After hearing of the Otahuhu store opening yesterday, Battersby stood by his claims.
"They are quite clearly targeting these areas."
Creedy said where the company established stores was dictated by the availability of real estate and people who suggested otherwise should "get over themselves".
"If we found a suitable site in the middle of Newmarket we'd open it tomorrow - it's got nothing to do with demographics," he said.
"It's a really bad comment from people who want to hit at anything that's not a lettuce or a carrot."
Restaurant Brands plans to open 65 Carl's Jr stores, which would take another seven years if the company keeps up the same rate of new store openings as it did during its first 12 months of operating the brand.
Creedy said that other than a few teething problems around manufacturing burger patties without binding agents - Restaurant Brands had no prior experience with beef - the company's first year of operating Carl's Jr had gone to plan.

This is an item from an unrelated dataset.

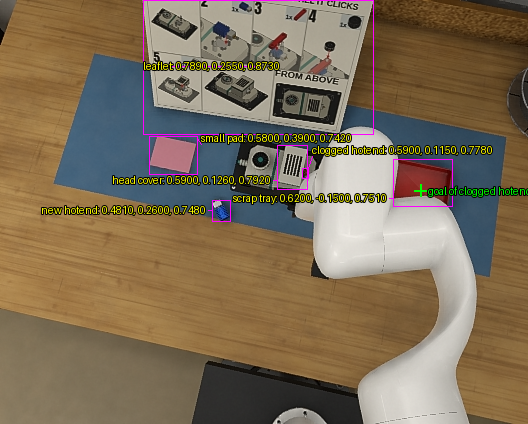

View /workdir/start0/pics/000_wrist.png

The company's Hamilton Carl's Jr restaurant delivered sales of more than $173,000 in the opening week, which it said was the second best performance for a store opening in the chain's global network of more than 1300 outlets.
"We're seeing a lot of pent-up demand for Carl's Jr," said Creedy, adding that the performance of stores during the first year had proven there was room for another burger chain in the New Zealand market.
He said other local fast-food operators would be worried about the chain's rise.
"All the feedback tells me they are," Creedy said. "Maybe some of them should downsize or close shop and give it to the real operator."
He said the next Carl's Jr store to be opened by Restaurant Brands would be located in Albany and the company was on the lookout for additional sites on the North Shore and Central Auckland.
It will open the South Island's first Carl's Jr store around the middle of next year in Hornby, Christchurch, Creedy said.
Restaurant Brands reported sales of $6.6 million for its Carl's Jr stores in the half-year to the end of September, with an earnings before interest, tax and depreciation loss of $200,000, which it said reflected the impact of opening costs such as staff training.
Creedy said the firm's Carl's Jr outlets were already profitable at an individual store level.
Restaurant Brands shares closed up 4c yesterday at $2.90.